Red Robin issued a statement that read as: “Consistent with its fiduciary duties and in consultation with its legal and financial advisors, the Red Robin Board carefully reviewed and considered Vintage’s proposal.

“The board unanimously determined that the proposal undervalues Red Robin and is not in the best interests of all shareholders, as the strategic plan currently being implemented by Red Robin positions the company to deliver greater long-term value to its shareholders than Vintage’s proposal.

“In addition, the board notes that the Vintage proposal is conditional and contains uncertainty with respect to likelihood of completion.

“The board and management team also note that they appreciate the constructive dialogue with Vintage, and look forward to future engagement with Vintage and all of the company’s shareholders as Red Robin continues to focus on driving shareholder value.”

In addition, the casual dining chain is planning to focus on five strategic priorities in an effort to restore the company to sustainable growth and profitability this year.

The company aims to strengthen its value proposition to stabilise dine-in revenue; establish its To-Go and Catering businesses; enhance guest experience and recapture its ‘Gift of Time’ convenience; deploy digital platforms and restaurant technology solutions; and refranchise and reassess its real estate portfolio.
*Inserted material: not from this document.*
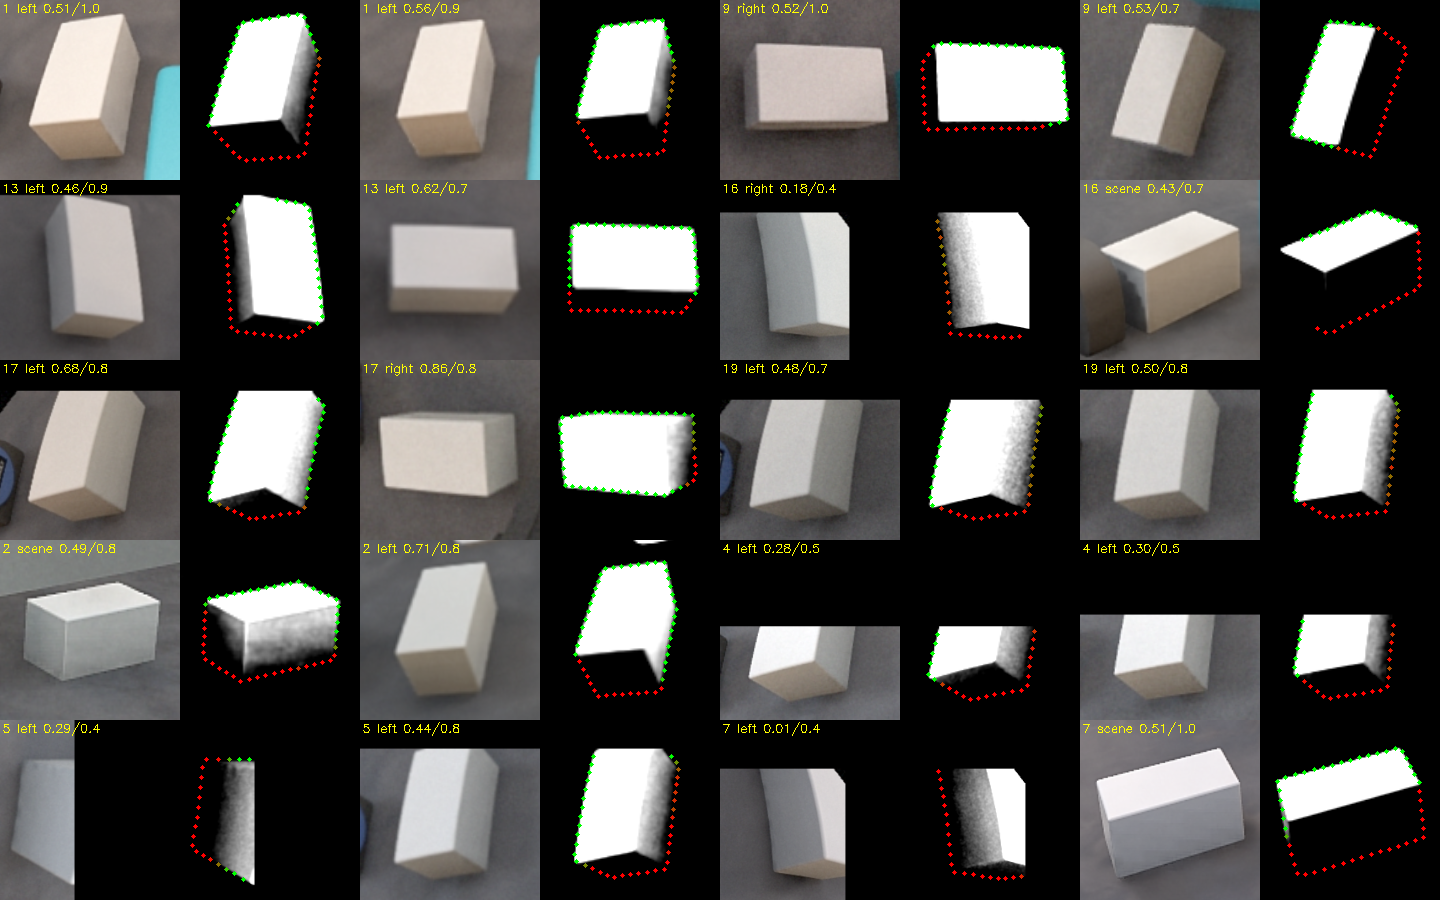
Furthermore, the casual dining chain has named Paul JB Murphy III as its president, CEO and a board member. He will assume the new role effective 3 October.

Last month, the company added three new independent directors to its board, as well as announcing the retirement of three pending board members.

Evercore is serving as financial advisor to Red Robin while Paul, Weiss, Rifkind, Wharton & Garrison as its legal counsel.